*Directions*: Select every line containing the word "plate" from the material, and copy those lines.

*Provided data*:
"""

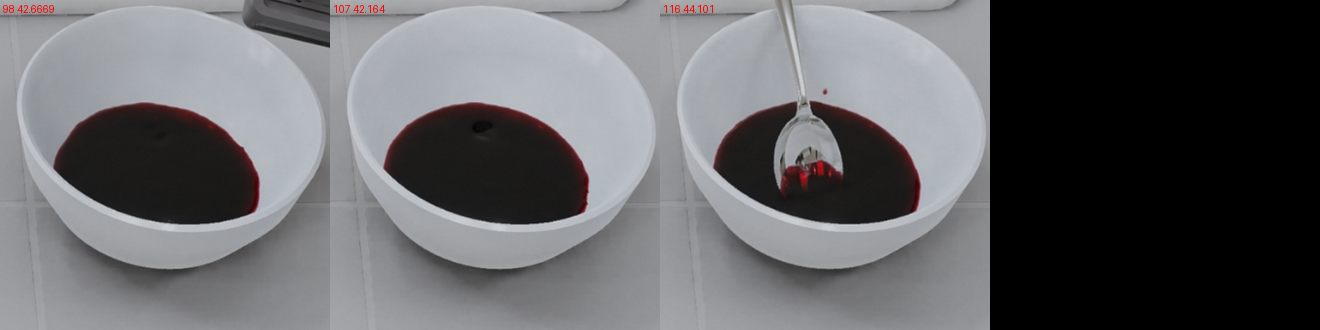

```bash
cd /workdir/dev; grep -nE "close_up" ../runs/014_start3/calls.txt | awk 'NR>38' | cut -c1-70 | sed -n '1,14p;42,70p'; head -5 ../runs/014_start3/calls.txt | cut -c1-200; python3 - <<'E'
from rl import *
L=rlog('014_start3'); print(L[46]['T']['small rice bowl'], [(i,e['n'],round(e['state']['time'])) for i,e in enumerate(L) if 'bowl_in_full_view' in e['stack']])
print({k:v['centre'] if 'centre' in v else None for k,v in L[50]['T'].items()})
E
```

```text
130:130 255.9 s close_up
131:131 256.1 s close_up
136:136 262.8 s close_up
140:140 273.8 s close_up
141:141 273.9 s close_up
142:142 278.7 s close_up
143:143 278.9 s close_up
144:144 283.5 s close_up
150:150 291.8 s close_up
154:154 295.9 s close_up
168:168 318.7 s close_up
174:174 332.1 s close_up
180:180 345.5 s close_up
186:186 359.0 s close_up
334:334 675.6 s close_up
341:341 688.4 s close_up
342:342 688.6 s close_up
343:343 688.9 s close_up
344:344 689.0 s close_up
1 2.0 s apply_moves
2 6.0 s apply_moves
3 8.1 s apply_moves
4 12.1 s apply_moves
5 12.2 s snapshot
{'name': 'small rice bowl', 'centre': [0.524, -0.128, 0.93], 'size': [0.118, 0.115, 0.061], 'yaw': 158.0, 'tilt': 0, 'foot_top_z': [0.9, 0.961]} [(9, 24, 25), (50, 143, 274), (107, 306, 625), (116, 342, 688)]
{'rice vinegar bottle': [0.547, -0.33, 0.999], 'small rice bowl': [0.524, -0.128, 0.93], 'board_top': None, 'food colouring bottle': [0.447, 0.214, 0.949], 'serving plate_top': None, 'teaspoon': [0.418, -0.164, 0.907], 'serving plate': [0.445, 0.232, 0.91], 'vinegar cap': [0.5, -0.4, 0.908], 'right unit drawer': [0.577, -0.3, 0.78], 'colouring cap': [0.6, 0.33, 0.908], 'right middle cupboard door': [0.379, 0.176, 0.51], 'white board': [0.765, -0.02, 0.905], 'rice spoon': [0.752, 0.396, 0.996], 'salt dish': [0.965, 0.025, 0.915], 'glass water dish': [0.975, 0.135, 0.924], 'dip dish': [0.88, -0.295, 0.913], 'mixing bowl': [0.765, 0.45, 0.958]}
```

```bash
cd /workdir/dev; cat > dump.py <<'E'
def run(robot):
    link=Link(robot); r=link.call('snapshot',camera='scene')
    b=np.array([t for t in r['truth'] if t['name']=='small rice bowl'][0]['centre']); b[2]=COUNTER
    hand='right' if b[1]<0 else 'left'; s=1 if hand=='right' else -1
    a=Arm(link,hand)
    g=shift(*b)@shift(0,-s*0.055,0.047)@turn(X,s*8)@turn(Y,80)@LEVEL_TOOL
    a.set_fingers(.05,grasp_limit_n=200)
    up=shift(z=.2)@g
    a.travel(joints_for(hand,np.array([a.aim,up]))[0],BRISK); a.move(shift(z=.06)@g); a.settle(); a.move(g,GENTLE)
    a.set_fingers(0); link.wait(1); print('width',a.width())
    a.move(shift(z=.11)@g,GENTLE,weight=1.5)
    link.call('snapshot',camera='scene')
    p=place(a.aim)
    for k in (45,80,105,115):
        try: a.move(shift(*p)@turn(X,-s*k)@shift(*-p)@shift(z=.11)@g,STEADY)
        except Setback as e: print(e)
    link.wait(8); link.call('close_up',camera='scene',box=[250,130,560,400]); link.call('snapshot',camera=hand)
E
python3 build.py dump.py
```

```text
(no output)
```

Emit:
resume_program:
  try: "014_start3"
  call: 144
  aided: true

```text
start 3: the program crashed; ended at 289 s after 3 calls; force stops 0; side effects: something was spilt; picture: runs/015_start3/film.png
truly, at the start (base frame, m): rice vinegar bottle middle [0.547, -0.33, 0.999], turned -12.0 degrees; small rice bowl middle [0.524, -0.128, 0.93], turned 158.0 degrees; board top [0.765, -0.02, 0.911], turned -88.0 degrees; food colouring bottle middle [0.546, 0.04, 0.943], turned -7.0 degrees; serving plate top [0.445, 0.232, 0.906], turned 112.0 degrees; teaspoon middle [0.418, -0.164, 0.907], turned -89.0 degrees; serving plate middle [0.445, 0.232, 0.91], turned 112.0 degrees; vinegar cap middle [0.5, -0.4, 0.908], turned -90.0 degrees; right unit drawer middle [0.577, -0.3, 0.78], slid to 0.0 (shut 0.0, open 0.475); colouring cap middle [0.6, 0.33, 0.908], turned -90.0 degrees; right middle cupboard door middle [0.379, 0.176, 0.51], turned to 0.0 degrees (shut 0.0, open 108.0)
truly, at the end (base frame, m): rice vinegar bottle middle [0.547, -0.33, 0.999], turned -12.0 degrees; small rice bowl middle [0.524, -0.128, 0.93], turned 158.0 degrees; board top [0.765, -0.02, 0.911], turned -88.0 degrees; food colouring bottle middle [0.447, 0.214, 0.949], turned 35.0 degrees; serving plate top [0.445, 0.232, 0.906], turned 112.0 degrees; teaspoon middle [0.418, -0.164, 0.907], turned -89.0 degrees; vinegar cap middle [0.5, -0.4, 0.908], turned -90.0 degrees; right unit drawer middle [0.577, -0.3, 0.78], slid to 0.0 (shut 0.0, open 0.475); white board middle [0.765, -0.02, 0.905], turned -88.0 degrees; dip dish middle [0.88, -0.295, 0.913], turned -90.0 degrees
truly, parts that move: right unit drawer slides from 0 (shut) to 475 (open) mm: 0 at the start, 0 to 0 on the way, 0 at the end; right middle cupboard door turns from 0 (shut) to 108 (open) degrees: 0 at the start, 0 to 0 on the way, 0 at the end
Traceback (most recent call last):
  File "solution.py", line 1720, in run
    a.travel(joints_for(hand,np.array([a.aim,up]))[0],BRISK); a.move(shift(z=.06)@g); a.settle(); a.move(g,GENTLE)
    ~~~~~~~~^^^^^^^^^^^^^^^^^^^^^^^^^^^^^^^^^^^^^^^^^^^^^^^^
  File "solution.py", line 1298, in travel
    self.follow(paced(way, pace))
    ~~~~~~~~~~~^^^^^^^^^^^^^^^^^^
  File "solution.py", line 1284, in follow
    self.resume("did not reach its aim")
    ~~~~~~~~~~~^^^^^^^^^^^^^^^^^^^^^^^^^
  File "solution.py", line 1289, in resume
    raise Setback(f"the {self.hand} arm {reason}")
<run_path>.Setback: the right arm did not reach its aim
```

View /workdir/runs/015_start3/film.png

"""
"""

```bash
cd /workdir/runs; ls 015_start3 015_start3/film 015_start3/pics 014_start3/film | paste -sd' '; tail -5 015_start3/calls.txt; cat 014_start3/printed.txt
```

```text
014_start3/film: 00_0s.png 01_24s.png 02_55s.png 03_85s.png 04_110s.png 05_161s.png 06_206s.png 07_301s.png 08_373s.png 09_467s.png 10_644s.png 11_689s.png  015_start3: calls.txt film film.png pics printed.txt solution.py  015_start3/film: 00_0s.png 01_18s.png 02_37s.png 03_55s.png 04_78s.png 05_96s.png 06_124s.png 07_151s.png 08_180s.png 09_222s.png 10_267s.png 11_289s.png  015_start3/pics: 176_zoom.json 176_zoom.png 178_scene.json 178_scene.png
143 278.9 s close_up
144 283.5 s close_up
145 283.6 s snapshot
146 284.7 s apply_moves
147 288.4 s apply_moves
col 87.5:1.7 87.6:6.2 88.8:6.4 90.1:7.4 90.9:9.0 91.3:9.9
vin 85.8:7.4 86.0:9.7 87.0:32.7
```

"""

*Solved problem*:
{'rice vinegar bottle': [0.547, -0.33, 0.999], 'small rice bowl': [0.524, -0.128, 0.93], 'board_top': None, 'food colouring bottle': [0.447, 0.214, 0.949], 'serving plate_top': None, 'teaspoon': [0.418, -0.164, 0.907], 'serving plate': [0.445, 0.232, 0.91], 'vinegar cap': [0.5, -0.4, 0.908], 'right unit drawer': [0.577, -0.3, 0.78], 'colouring cap': [0.6, 0.33, 0.908], 'right middle cupboard door': [0.379, 0.176, 0.51], 'white board': [0.765, -0.02, 0.905], 'rice spoon': [0.752, 0.396, 0.996], 'salt dish': [0.965, 0.025, 0.915], 'glass water dish': [0.975, 0.135, 0.924], 'dip dish': [0.88, -0.295, 0.913], 'mixing bowl': [0.765, 0.45, 0.958]}
truly, at the start (base frame, m): rice vinegar bottle middle [0.547, -0.33, 0.999], turned -12.0 degrees; small rice bowl middle [0.524, -0.128, 0.93], turned 158.0 degrees; board top [0.765, -0.02, 0.911], turned -88.0 degrees; food colouring bottle middle [0.546, 0.04, 0.943], turned -7.0 degrees; serving plate top [0.445, 0.232, 0.906], turned 112.0 degrees; teaspoon middle [0.418, -0.164, 0.907], turned -89.0 degrees; serving plate middle [0.445, 0.232, 0.91], turned 112.0 degrees; vinegar cap middle [0.5, -0.4, 0.908], turned -90.0 degrees; right unit drawer middle [0.577, -0.3, 0.78], slid to 0.0 (shut 0.0, open 0.475); colouring cap middle [0.6, 0.33, 0.908], turned -90.0 degrees; right middle cupboard door middle [0.379, 0.176, 0.51], turned to 0.0 degrees (shut 0.0, open 108.0)
truly, at the end (base frame, m): rice vinegar bottle middle [0.547, -0.33, 0.999], turned -12.0 degrees; small rice bowl middle [0.524, -0.128, 0.93], turned 158.0 degrees; board top [0.765, -0.02, 0.911], turned -88.0 degrees; food colouring bottle middle [0.447, 0.214, 0.949], turned 35.0 degrees; serving plate top [0.445, 0.232, 0.906], turned 112.0 degrees; teaspoon middle [0.418, -0.164, 0.907], turned -89.0 degrees; vinegar cap middle [0.5, -0.4, 0.908], turned -90.0 degrees; right unit drawer middle [0.577, -0.3, 0.78], slid to 0.0 (shut 0.0, open 0.475); white board middle [0.765, -0.02, 0.905], turned -88.0 degrees; dip dish middle [0.88, -0.295, 0.913], turned -90.0 degrees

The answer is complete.